Istituto Italiano di Tecnologia, Graphene Labs, Via Morego 30, I-16163 Genova, Italy. Cambridge Graphene Centre, University of Cambridge, Cambridge CB3 0FA, UK.
Texas Instruments, Dallas, TX 75243, USA.
Science. 2015 Jan 2;347(6217):1246501. doi: 10.1126/science.1246501.

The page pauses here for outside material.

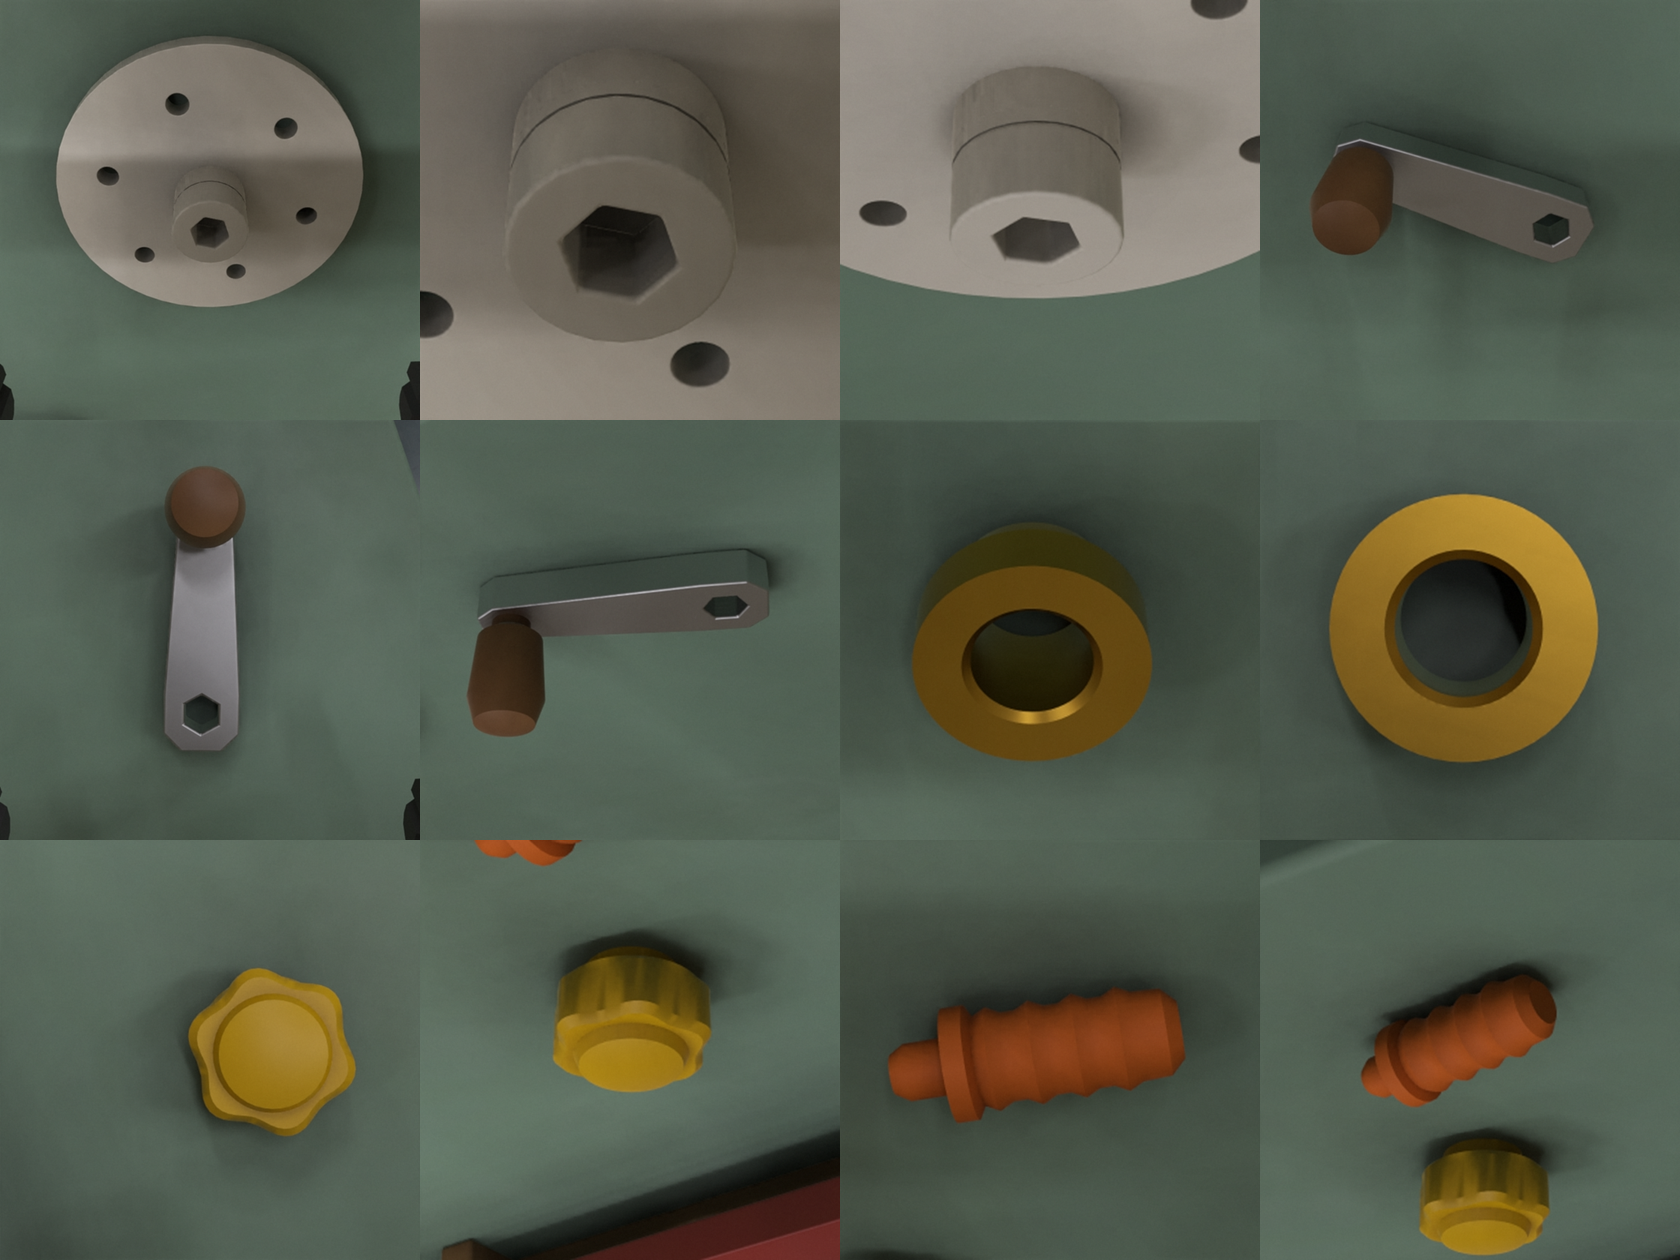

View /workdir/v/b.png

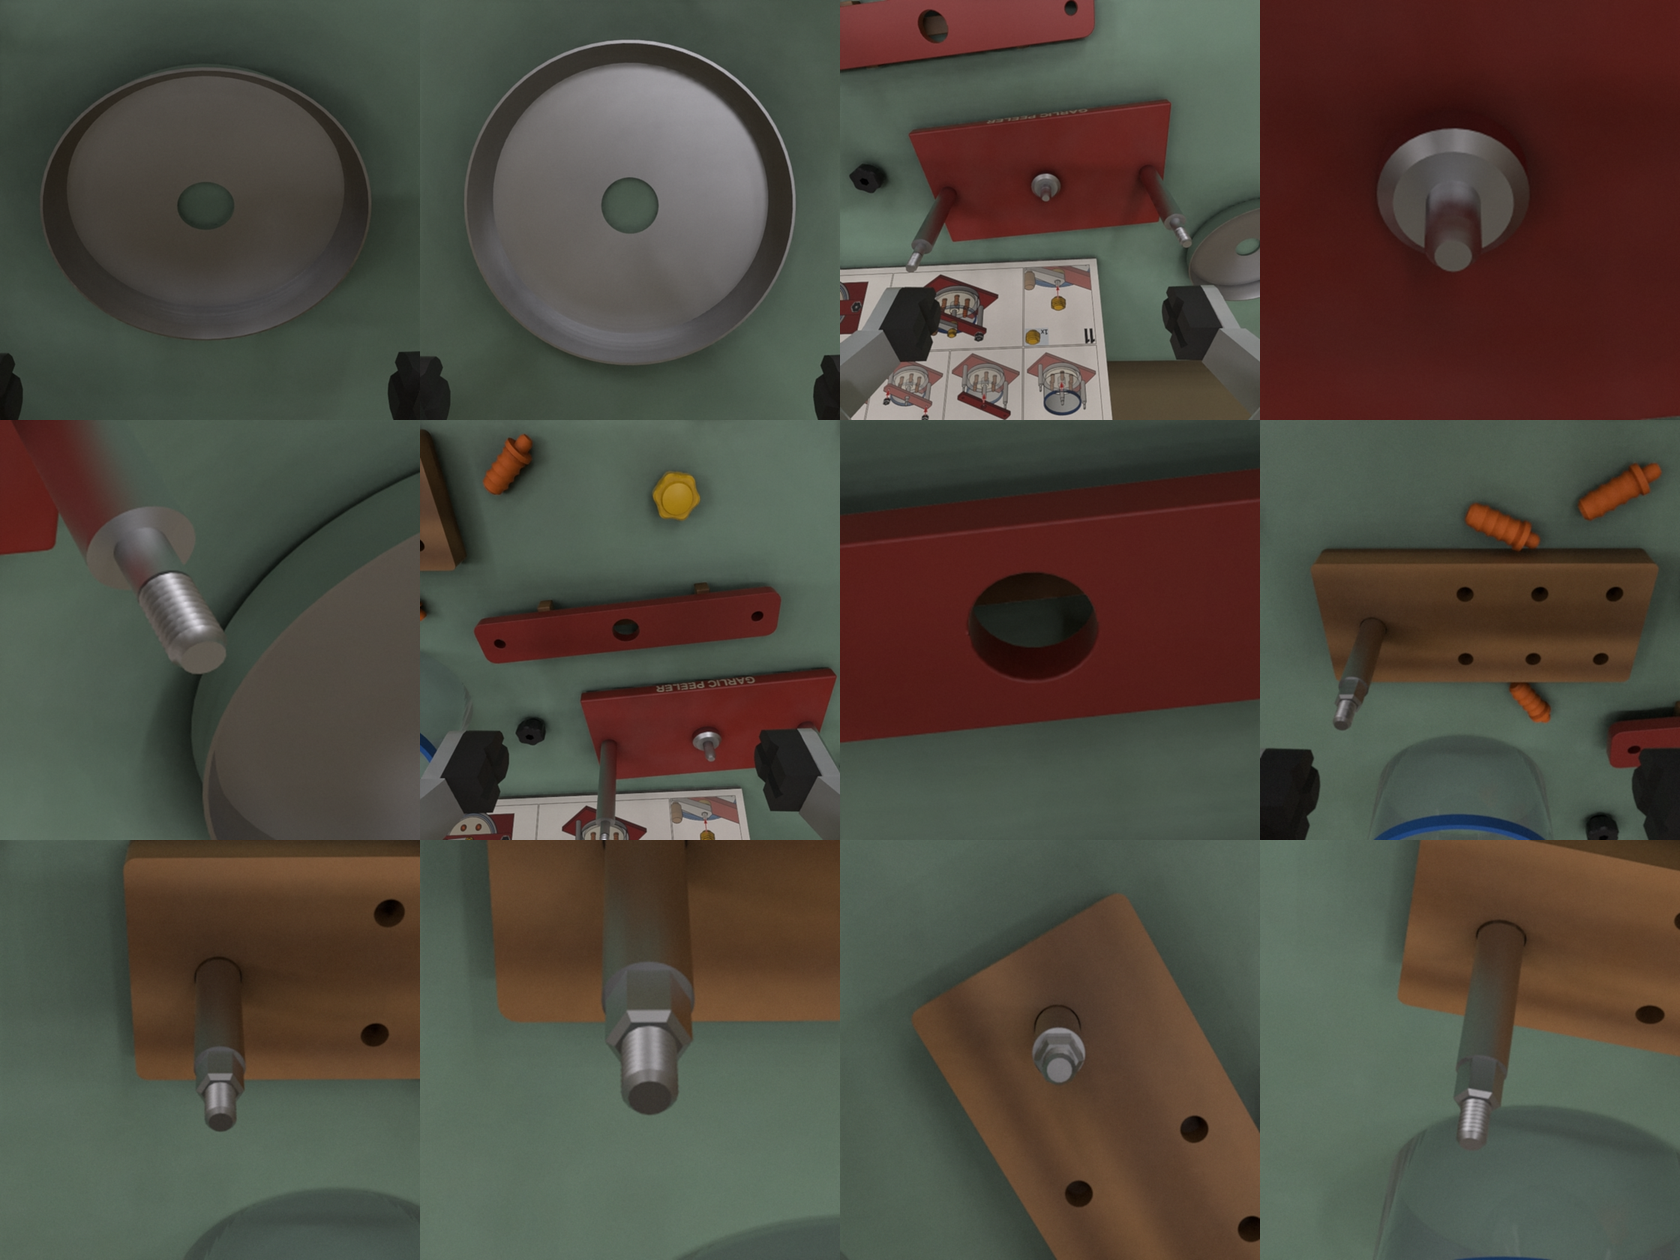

Graphene and related two-dimensional crystals and hybrid systems showcase several key properties that can address emerging energy needs, in particular for the ever growing market of portable and wearable energy conversion and storage devices. Graphene's flexibility, large surface area, and chemical stability, combined with its excellent electrical and thermal conductivity, make it promising as a catalyst in fuel and dye-sensitized solar cells. Chemically functionalized graphene can also improve storage and diffusion of ionic species and electric charge in batteries and supercapacitors. Two-dimensional crystals provide optoelectronic and photocatalytic properties complementing those of graphene, enabling the realization of ultrathin-film photovoltaic devices or systems for hydrogen production. Here, we review the use of graphene and related materials for energy conversion and storage, outlining the roadmap for future applications.
石墨烯及相关二维晶体和杂化系统展现出多种关键特性,可满足新兴能源需求,特别是针对日益增长的便携式和可穿戴能量转换和存储设备市场。石墨烯具有柔韧性、大比表面积和化学稳定性,同时还具备优异的导电性和导热性,有望成为燃料电池和染料敏化太阳能电池中的催化剂。功能化石墨烯还可以改善电池和超级电容器中离子和电荷的存储和扩散。二维晶体则提供了光电和光催化特性,与石墨烯形成互补,从而实现用于制氢的超薄薄膜光伏器件或系统。在这里,我们综述了石墨烯及相关材料在能量转换和存储方面的应用,概述了未来应用的发展方向。